Eveline said:
Hello Ted
Thank for replying.
It does not solve my problem. I hooked the old hard drive back up and I did
a search for the picutres and documents I need but they are not there. The
folders under the account Eveline seem to be empty. I have no idea where all
my files are. Is there a way to boot or run windows on the old hard drive so
I can access my account ?
I can access 12.5 MB of the 33MB that are used. I am not sure where the
other 18.5 MB are.
I tried accessing the drive via the MS-Dos but get the same Access denied.
Any Idea?
First, don't write anything else to that drive. If files were deleted or
marked as deleted, you increase the risk of them being overwritten and
rendered unrecoverable. So, it's probably best if you don't try to set it
up to boot from it.
If the drive is formatted as NTFS (and it sounds like it) you cannot access
it by a DOS boot, unless you use special 3rd party drivers.
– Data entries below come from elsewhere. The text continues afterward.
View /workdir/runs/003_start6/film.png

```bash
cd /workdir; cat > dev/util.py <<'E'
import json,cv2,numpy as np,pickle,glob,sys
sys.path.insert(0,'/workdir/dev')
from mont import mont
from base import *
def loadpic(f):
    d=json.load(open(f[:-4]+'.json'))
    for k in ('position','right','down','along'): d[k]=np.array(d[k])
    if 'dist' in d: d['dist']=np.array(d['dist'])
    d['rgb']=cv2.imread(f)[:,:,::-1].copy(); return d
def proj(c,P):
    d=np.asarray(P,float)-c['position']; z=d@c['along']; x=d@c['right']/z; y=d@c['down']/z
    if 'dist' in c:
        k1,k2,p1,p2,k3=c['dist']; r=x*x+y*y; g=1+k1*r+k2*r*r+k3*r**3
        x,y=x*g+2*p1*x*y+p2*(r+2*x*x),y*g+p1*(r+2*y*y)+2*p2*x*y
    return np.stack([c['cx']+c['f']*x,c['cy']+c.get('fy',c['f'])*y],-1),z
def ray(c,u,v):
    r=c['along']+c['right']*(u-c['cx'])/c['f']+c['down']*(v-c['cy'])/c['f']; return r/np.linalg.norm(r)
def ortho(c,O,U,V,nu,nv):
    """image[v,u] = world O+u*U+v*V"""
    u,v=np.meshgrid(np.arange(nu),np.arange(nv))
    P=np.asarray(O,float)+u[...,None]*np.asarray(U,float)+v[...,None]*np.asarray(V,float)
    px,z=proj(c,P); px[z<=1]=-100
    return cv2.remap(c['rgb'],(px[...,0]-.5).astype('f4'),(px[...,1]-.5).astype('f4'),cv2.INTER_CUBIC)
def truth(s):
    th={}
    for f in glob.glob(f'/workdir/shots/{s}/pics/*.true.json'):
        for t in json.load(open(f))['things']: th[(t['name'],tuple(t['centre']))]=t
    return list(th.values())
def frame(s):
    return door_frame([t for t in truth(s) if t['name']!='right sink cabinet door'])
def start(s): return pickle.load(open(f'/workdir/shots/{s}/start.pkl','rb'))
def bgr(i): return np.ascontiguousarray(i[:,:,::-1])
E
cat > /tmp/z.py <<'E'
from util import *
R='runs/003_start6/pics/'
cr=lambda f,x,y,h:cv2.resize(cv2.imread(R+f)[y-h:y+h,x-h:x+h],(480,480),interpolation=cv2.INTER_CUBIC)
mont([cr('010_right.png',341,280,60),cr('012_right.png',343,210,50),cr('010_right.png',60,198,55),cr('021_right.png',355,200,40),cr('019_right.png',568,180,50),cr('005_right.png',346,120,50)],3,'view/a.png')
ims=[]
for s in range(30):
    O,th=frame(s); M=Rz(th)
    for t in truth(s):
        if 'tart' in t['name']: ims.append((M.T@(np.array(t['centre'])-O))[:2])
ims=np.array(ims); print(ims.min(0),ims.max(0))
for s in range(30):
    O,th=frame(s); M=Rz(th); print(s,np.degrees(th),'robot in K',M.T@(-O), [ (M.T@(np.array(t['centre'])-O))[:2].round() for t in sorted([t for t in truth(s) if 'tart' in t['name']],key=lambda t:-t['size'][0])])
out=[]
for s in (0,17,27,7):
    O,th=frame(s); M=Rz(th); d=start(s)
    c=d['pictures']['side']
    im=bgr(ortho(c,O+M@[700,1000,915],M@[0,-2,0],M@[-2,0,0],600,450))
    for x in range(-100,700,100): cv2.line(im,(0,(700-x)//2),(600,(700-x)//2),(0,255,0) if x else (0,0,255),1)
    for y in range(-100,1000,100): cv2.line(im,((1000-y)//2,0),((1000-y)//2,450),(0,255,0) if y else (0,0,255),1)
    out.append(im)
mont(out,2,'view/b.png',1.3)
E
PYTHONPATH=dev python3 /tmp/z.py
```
You have to
use XP or another NT system. If you're using the command prompt within
XP - that isn't DOS, it's XP without the visuals.
Was your old system XP Pro, and if so, did you encrypt any of the files or
folders (XP Home does not have this function built in)? This is not the
same as having a password on the account. If you did encrypt them, and you
didn't back up the account credentials, they are for all practical purposes
gone.
If you didn't encrypt the files, depending on what happened to the disk,
they may be recoverable.
As described in other posts, you should be able to simply take ownership of
the files and folders and recover them. You might need a bit of
assistance in setting the permissions for this, but it normally works.
In worse cases, you may need to use data recovery tools, like R-Studio:
http://www.data-recovery-software.net/
They have a demo, which will list what it can recover, so you can have a
very good idea of what the situation is before you purchase it. Note that
this listing can take *hours* to complete. The demo version does allow you
to save the listing, so if it looks like it's what you need, save the
listing, call them for the working version, and open the saved list. Then
you can proceed to take back the files you need. While not a speed demon,
this can work *very* well.
Past that, you're looking at data recovery services. When I've had to use
these services, prices have ranged from $1000 to $5000 Canadian.